Buscando algo para abrir el frasco, Manolo abrió el cajón de la mesilla de noche y vio, asomando por debajo de un viejo pasaporte y un fajo de cartas atadas con un cordón rosa, un par de billetes de mil pesetas.

—Este no —dijo la voz de Hortensia a su espalda; al mismo tiempo, la mano de la chica le arrebató el frasco y le dio otro—: Este. Coge uno. Sólo uno.

—¿Cómo?

—Que cojas un billete, si quieres. No se enterará.

El murciano no lo pensó un segundo. El billete pasó a su bolsillo y cerró el cajón de golpe. No sabía qué decir. Estaba casi asustado. No le pareció notar nada especial en los ojos de la muchacha al hacer saltar los comprimidos en la palma de su mano, pero tuvo de pronto la sensación de haber caído en alguna trampa: algo parecido a lo que había experimentado a veces en brazos de Maruja. El Cardenal abrió los ojos bruscamente, con una expresión pícara, y los volvió a cerrar.

—Parece que ya está mejor —dijo Manolo.

—Sí, no es nada.

—Bueno, pues adiós. —Dio media vuelta—. Ya nos veremos.

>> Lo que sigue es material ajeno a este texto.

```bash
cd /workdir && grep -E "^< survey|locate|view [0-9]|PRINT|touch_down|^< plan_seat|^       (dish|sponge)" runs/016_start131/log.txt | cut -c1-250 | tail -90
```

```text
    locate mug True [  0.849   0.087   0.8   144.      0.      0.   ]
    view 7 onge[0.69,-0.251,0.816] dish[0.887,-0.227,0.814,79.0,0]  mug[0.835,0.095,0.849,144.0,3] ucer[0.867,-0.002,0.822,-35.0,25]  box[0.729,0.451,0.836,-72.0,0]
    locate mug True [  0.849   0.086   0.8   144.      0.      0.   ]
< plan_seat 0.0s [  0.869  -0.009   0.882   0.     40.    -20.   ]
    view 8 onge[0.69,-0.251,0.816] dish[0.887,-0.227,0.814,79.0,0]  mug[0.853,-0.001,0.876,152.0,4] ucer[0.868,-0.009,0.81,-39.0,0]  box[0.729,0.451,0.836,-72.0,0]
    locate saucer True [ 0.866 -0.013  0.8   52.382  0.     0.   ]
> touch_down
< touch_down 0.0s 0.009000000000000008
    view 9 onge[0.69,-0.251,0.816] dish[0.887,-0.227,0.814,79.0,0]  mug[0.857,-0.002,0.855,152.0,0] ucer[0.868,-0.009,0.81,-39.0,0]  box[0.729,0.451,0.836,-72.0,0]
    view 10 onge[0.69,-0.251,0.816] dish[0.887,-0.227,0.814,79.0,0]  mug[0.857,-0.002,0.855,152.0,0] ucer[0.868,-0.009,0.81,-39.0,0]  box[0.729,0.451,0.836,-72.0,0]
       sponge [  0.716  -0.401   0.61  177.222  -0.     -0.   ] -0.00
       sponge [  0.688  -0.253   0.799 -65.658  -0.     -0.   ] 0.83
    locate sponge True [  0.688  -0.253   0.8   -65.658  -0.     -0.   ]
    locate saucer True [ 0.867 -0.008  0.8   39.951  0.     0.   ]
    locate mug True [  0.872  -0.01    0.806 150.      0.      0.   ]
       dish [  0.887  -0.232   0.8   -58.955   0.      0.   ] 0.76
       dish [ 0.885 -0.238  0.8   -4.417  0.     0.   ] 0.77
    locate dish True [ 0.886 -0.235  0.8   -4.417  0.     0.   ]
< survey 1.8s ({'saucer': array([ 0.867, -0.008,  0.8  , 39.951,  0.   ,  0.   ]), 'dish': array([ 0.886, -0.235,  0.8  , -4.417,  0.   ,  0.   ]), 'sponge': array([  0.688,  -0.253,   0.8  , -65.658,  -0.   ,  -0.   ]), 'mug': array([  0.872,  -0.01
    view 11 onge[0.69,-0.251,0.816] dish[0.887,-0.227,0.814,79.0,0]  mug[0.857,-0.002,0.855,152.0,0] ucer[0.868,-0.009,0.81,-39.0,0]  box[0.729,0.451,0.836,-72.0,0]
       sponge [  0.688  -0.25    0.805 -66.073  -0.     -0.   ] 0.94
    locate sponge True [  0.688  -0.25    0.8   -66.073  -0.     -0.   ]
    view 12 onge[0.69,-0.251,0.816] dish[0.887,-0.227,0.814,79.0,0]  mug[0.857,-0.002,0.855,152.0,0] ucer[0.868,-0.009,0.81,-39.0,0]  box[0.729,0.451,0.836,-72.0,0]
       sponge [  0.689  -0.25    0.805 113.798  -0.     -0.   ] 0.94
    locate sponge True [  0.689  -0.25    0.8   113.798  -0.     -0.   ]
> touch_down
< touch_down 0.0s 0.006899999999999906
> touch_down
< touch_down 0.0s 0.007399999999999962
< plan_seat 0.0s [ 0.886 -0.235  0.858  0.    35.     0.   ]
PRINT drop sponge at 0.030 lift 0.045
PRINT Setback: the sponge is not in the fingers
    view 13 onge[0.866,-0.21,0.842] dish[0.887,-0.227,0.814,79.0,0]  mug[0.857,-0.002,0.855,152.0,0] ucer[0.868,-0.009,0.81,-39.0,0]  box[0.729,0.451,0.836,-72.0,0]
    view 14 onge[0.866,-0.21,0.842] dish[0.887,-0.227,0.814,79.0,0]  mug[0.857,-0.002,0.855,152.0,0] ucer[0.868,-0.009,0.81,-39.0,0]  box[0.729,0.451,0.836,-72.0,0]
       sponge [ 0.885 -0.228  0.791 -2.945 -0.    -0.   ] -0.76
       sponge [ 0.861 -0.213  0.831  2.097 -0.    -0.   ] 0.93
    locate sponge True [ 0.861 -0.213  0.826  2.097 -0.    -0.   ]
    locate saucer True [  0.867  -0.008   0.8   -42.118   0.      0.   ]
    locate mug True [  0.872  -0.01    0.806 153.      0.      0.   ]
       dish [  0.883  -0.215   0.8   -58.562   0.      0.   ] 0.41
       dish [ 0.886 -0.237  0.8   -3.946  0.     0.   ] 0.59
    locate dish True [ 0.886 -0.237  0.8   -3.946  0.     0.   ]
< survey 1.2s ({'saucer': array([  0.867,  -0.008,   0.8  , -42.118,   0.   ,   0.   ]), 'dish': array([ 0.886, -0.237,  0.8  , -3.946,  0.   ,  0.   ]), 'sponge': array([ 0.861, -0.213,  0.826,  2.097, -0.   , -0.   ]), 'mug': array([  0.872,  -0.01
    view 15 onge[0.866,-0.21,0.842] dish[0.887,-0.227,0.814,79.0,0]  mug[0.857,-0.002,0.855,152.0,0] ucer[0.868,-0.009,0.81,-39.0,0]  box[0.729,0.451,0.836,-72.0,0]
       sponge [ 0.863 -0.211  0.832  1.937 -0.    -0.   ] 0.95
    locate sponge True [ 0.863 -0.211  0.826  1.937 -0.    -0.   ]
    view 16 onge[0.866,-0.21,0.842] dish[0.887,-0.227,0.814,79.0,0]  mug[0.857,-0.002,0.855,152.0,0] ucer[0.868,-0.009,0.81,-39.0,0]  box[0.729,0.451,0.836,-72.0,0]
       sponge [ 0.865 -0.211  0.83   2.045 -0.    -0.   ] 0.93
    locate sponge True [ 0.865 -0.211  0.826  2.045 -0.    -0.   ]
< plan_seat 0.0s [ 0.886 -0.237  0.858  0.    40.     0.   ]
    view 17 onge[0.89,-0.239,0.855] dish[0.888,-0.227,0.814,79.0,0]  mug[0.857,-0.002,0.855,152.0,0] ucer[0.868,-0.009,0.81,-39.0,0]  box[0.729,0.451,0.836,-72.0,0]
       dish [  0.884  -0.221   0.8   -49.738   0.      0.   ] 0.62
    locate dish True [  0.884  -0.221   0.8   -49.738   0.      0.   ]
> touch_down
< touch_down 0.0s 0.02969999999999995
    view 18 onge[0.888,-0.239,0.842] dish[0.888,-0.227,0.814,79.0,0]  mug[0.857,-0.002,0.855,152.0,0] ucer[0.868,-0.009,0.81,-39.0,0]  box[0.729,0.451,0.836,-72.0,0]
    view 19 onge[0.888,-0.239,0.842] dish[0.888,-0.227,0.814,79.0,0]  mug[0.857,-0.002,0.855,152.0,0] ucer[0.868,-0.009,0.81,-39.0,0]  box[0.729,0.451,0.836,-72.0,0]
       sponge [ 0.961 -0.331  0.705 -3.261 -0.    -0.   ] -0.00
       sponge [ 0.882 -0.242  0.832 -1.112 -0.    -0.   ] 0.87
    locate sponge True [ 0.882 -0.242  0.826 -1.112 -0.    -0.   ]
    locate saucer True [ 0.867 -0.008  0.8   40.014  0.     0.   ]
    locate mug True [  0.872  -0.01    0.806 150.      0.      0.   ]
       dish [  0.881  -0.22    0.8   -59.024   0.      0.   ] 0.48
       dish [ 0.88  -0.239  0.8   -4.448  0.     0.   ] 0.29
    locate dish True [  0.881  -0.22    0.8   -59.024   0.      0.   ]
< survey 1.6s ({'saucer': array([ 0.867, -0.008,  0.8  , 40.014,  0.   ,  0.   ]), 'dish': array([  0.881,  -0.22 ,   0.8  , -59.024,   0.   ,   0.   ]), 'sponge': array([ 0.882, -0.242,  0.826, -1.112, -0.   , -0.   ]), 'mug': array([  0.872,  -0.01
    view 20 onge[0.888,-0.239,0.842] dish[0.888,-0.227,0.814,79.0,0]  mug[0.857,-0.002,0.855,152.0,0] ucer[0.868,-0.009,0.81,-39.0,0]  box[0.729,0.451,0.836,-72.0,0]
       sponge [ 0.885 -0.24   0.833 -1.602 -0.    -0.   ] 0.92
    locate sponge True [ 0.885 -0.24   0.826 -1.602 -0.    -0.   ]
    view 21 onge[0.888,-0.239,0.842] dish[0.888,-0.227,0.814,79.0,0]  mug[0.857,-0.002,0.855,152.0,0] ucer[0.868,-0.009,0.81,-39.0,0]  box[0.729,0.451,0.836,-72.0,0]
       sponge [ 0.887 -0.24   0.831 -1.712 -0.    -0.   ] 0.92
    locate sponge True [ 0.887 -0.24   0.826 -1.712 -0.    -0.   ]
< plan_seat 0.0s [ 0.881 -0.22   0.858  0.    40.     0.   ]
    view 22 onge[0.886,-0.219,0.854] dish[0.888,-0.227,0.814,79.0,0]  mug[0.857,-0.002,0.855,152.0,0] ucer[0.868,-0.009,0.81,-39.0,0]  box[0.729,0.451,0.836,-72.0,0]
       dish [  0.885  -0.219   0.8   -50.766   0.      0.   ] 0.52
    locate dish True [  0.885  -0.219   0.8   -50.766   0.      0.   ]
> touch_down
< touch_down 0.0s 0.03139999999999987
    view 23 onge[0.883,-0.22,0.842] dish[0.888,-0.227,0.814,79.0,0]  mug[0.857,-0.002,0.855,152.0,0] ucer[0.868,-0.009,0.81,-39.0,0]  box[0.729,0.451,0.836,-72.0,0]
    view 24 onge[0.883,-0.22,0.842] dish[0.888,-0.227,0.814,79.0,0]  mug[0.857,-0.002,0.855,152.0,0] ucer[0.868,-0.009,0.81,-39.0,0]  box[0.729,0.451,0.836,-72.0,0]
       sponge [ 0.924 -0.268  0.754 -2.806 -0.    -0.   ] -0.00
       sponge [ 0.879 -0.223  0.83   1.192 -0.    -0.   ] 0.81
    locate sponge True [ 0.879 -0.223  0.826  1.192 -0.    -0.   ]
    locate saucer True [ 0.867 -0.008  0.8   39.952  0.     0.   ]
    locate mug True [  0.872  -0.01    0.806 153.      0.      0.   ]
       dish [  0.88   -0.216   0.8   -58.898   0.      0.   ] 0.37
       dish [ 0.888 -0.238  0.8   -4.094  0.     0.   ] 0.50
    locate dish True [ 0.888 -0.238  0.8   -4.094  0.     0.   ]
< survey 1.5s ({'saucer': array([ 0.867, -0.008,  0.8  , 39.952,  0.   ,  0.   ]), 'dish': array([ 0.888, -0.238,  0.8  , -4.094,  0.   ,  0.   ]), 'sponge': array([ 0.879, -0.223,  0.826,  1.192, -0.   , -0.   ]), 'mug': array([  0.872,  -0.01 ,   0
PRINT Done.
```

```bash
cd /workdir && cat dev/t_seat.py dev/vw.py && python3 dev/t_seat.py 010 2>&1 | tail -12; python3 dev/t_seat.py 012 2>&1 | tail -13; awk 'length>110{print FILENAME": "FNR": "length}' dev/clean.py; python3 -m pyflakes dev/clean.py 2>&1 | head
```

La muchacha, que estaba introduciendo los comprimidos en la boca de su tío y le acercaba el vaso de agua, se volvió un momento para mirarle. Antes de entrar en la casa, Manolo dijo:

—Dale mucho café cuando se despierte.

Cruzó el comedor, enfiló el largo corredor oscuro y cuando llegaba al zaguán le alcanzó Hortensia y le pasó para abrir. Eso era algo que él no esperaba. La chica se quedó allí muy quieta, apretada al canto de la puerta abierta, cogiéndola con las dos manos en una actitud inconsciente de fervor posesivo. Ahora llevaba el segundo botón desabrochado, y el peso de los caramelos, en el bolsillo superior izquierdo, hacía que se le abriera la solapa de la bata mostrando la huidiza sombra azulada, la pequeña cola de pez entre sus senos. Manolo se inclinó un poco hacia ella para decirle alegremente en voz baja:

—Jeringa bonita, no pienso olvidar lo que acabas de hacer por mí.

La muchacha ni siquiera parpadeó. Empujó la puerta cuando él hubo salido, pero no cerró del todo: un ojo glauco, inexpresivo, le estuvo siguiendo mientras él se alejaba bajo el sol. Era ella la que no pensaba olvidarlo.

Me amó por los peligros que he corrido.

Otelo

Al principio sólo fueron pasos discordes y confusos, un vacilante roce de caderas durante cortos paseos al atardecer.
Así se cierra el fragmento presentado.